内容提要:歌剧是综合性的音乐体裁,包括戏剧情节、歌词、音乐、舞台布景、服装、舞蹈和其他成分。歌剧的基本类型是分曲歌剧和音乐连续贯穿发展的歌剧。在分曲歌剧的低层结构中包含有独唱、合唱、重唱和器乐曲,独唱曲又分为宣叙调、咏叹调和各种体裁的歌曲。本文试图对歌剧较高层的结构做分类分析,包括最高层的结构(全剧)和大的部分的结构(幕、场、景),不包括低层次歌剧体裁的结构。

3.对称曲式及其变种

对称曲式的图示是:ABCBA,ABCDCBA,在歌剧中运用广泛,如同回旋曲式。它在舞台类体裁中的应用首先制约于舞台上事件的镜像-对称逻辑:主人翁出现,和其他角色互动,抛弃舞台。此外,这种形式漂亮的、对称的多拱弧形作为对于题材一往直前发展——不可逆性的最好的美学均衡深得作曲家喜爱。
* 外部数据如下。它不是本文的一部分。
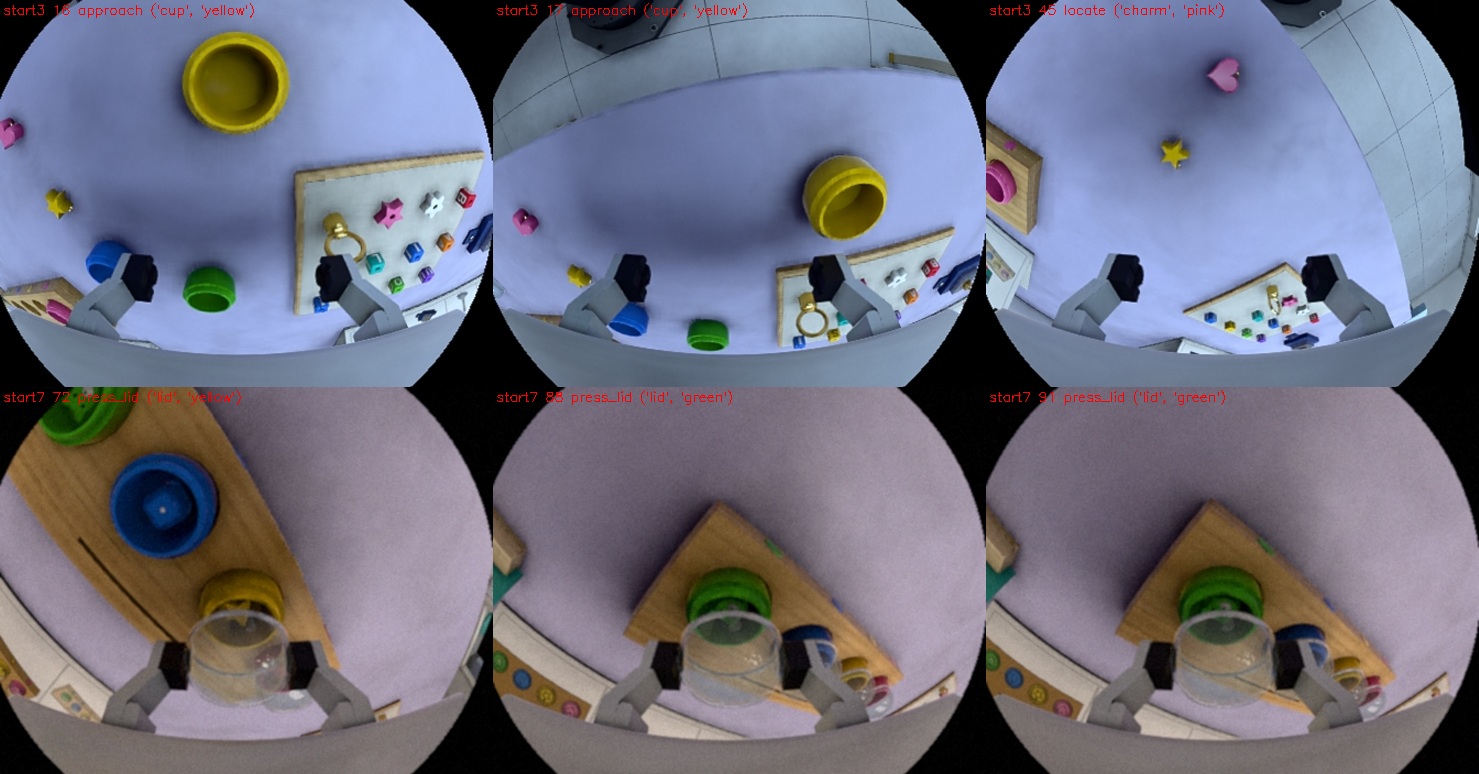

从音乐的观点,对称曲式在曲式功能关系方面,其组织是非经典的:它的第一部分不一定是陈述的,可能是引子(相应地,最后一部分是结尾);中间的轴心部分可能是不稳定的,可能是稳定的(仿佛插部);环绕着它的结构,可能是中间型的,可能是连接的。

对称曲式在歌剧舞台上的运用,除了严格的结构形态外,还有变种,与一往直前发展的题材中有侵入相联系,从而产生各种对称-贯穿结构:(1)带有自由的“嵌入”部分;(2)在中心严格定型的情况下,带有自由的“边缘”;(3)带有场面和音乐的复结构。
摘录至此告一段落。